The thunderous applause was for the loser, not the winner.
The women’s team table tennis round of 16 match at the Paris 2024 Olympic Games at the Arena in South Paris, France, on Friday (local time). The crowd gathered here gave an emotional ovation to “one-armed” table tennis player Bruna Alexandre, 29, of Brazil, not South Korea, who won the match 3-1.
Aleksandr doesn’t have a right arm. It was amputated when he was just six months old due to thrombosis, a side effect of a vaccine.
Playing with only his left arm, Aleksandr’s serve is unconventional. He holds the ball in his left hand on top of a ping-pong stick to keep it aloft, then hits the ball with his left hand again on the way down to send it across the net. It took him two to three years to perfect his serve.
The method is unique, but the power is the same. “His serve was no different from any other player’s,” Lee Eun-hye (29, Korean Air), who faced Alexandre in the fourth singles, told the press after the match.
This is a result of Aleksandr not defining himself as a ‘limited’ person with a disability. He doesn’t even remember having a right arm, and having ‘one arm’ has never been a limitation when it comes to trying and challenging himself.

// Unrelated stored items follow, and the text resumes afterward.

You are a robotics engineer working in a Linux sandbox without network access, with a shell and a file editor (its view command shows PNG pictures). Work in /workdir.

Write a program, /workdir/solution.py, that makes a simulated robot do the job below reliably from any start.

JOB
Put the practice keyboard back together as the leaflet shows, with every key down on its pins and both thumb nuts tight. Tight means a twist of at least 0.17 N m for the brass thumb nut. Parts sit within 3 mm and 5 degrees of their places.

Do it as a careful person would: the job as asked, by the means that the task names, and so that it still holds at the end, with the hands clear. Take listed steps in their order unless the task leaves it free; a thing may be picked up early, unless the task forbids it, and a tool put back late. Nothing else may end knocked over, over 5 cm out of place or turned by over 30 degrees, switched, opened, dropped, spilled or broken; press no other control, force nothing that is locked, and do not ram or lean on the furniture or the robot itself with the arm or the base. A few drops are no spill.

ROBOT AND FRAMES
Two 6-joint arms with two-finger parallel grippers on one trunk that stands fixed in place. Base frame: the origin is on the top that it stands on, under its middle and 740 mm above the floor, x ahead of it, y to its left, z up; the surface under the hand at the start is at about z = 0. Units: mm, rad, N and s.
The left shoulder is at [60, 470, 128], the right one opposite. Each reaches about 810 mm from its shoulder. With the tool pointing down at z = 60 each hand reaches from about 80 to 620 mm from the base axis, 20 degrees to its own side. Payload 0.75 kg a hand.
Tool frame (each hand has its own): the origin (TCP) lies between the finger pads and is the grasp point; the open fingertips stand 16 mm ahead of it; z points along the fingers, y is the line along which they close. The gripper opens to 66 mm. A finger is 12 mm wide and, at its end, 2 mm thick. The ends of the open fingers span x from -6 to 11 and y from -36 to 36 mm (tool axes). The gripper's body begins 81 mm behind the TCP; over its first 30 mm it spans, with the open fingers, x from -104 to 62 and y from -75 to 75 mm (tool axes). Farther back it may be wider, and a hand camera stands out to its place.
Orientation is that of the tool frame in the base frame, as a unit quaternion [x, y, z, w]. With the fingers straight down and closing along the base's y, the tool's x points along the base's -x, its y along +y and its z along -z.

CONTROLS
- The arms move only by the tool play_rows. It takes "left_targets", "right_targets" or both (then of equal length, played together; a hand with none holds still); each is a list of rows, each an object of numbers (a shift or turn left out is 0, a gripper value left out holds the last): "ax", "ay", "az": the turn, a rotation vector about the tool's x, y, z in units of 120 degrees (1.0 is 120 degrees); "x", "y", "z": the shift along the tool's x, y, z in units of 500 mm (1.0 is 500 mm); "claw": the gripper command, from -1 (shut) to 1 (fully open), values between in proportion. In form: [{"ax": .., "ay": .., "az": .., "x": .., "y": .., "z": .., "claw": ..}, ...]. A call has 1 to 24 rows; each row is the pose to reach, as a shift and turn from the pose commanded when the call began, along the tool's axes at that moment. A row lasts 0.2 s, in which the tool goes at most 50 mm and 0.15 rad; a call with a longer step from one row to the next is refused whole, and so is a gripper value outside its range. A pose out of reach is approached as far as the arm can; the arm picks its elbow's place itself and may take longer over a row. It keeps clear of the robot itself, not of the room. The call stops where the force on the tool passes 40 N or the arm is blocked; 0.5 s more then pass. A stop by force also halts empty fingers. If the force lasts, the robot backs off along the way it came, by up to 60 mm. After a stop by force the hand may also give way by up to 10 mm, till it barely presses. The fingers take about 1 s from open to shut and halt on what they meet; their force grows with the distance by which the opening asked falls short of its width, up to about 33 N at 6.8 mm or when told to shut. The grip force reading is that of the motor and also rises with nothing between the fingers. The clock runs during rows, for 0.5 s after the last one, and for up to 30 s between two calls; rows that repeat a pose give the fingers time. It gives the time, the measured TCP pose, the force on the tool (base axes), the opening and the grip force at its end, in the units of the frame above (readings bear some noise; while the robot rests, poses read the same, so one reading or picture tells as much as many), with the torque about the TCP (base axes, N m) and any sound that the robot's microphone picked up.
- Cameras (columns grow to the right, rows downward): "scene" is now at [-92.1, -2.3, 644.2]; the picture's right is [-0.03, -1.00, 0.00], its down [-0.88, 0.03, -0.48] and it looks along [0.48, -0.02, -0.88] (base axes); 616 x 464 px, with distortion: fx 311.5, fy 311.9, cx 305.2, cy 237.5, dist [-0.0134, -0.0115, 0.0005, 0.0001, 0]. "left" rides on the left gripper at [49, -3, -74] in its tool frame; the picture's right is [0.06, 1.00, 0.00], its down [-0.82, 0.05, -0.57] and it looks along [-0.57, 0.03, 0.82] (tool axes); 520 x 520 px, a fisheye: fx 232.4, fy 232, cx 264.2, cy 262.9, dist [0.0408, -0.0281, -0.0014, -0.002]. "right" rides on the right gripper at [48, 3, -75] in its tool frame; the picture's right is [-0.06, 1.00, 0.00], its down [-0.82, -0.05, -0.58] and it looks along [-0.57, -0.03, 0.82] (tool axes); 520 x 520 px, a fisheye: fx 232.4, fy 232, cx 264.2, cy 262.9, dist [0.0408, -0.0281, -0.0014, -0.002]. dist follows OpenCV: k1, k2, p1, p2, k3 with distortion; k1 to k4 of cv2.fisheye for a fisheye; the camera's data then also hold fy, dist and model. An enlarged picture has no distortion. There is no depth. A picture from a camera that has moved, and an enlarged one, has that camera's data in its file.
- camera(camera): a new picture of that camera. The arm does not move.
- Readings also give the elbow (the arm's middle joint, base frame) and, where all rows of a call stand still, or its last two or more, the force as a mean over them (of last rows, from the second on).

He started playing table tennis at the age of seven. At first, it was difficult to develop his balance. He used futsal and skateboarding to get in shape and eventually made the national team four years after he started playing. Since then, she has been on the rise. She won bronze medals in the women’s singles and team events at the 2016 Paralympic 파워볼사이트 추천 Games in Rio de Janeiro, and silver in the singles event at the 2021 Paralympic Games in Tokyo.
It was only natural that she decided to compete in both the Paralympic and Olympic Games. “I can serve like a person with two arms,” he told the Olympic Organizing Committee in June. I may fall, but I can reach every ball. Disability is nothing. We can do everything,” he said encouragingly.
Alexandre is the first Brazilian athlete to compete in both the Paralympics and the Olympics, and only the second table tennis player in the world.
His role model is Natalia Partica (POL), the first Para table tennis player to compete at the Olympics. Partica, who is also missing her right arm, is a “living legend” who has competed in four Olympics and has won six gold, two silver, and two bronze medals at the Paralympics.
Like Partica, Alexandro now hopes to become a role model for others. “I’m happy to represent the disabled and show that everything is possible, that’s my driving force,” he said, “I hope that one day it will be normal for a disabled person to play against someone with two arms.”
Alexandre’s Olympic schedule came to a close on Sunday with a 0-3 loss to Shin Yubin (20-Korean Air) and Jeon Ji-hee (32-Mirae Asset Securities) in the first doubles and a 0-3 loss to Lee Eun-hye (32-Korea Asset Securities) in the fourth singles.
However, the Paralympic Games, which begin on Aug. 28, await him. He will try to win his first gold medal at the Paralympic Games, and he has ambitious plans to return to the Los Angeles Games in four years.